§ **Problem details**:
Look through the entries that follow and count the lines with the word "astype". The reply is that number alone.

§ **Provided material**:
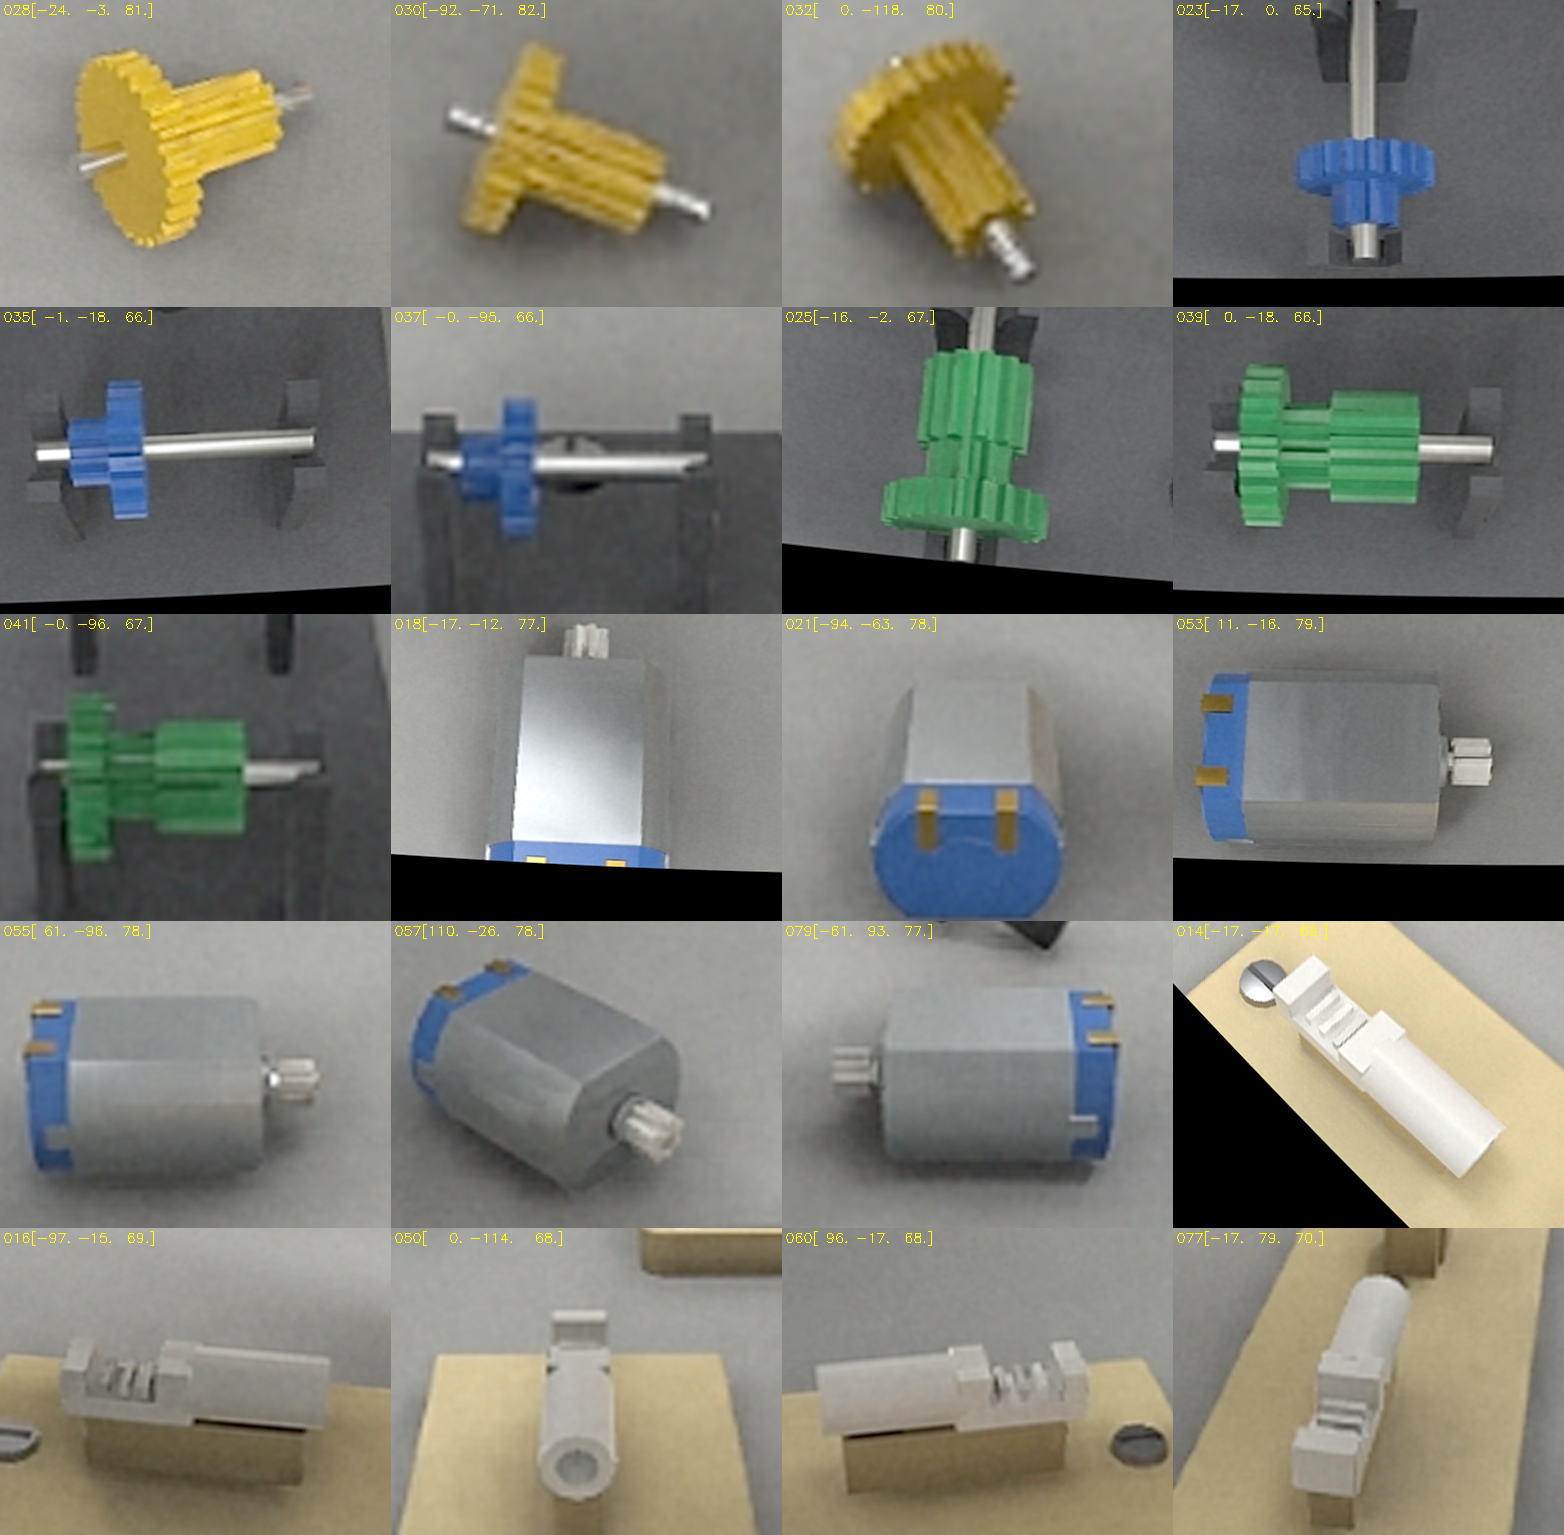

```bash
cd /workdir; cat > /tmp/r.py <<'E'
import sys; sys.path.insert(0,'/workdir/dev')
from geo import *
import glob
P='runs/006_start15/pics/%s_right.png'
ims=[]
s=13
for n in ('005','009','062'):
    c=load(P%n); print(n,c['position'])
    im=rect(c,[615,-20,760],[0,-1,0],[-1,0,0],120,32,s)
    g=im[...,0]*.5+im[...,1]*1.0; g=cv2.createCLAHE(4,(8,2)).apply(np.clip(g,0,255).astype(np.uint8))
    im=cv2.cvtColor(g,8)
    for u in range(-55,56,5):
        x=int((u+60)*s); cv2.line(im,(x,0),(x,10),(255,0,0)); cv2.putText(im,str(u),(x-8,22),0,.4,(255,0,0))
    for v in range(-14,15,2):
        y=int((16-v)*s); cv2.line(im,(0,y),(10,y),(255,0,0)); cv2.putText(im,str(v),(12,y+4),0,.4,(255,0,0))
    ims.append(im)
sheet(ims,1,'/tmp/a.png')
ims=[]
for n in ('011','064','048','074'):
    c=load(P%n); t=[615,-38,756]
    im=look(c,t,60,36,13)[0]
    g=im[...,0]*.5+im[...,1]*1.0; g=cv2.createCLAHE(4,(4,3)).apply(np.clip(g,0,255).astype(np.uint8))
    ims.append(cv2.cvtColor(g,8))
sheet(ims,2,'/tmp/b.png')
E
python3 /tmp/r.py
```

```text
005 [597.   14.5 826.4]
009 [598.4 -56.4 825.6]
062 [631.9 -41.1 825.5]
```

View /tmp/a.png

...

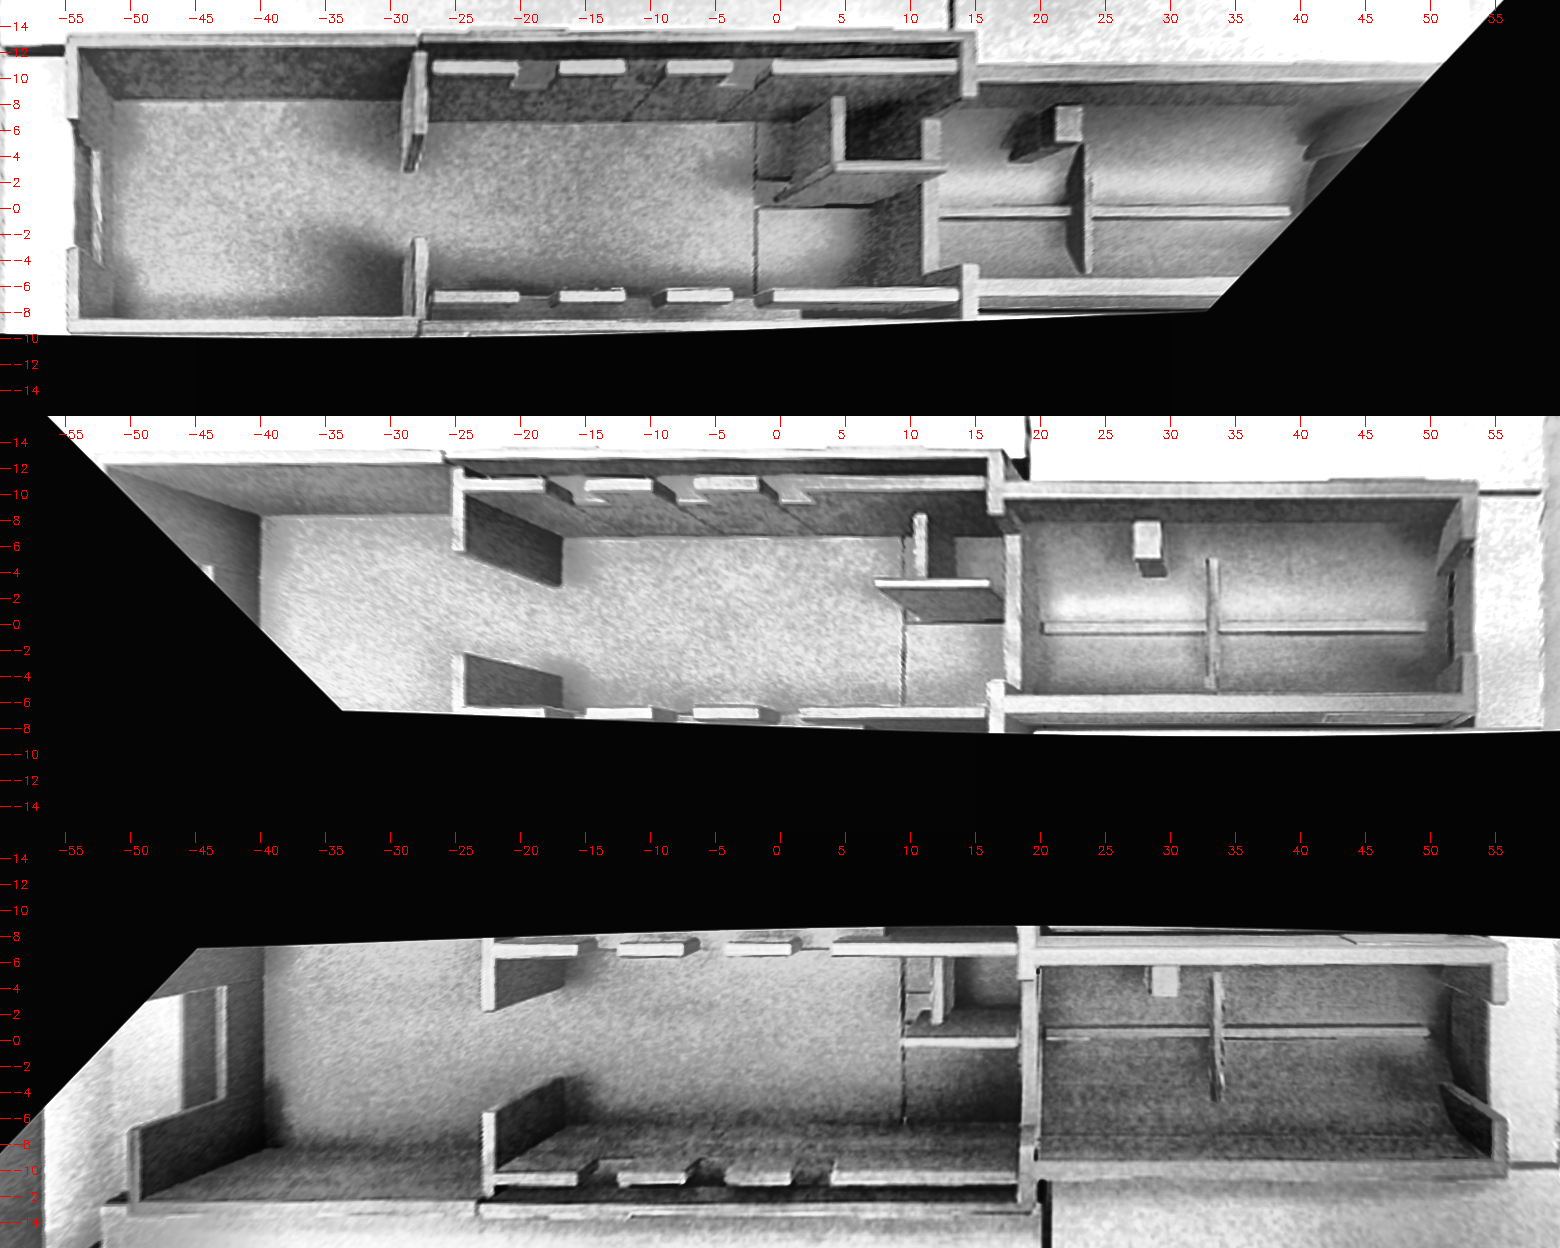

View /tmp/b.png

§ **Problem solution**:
2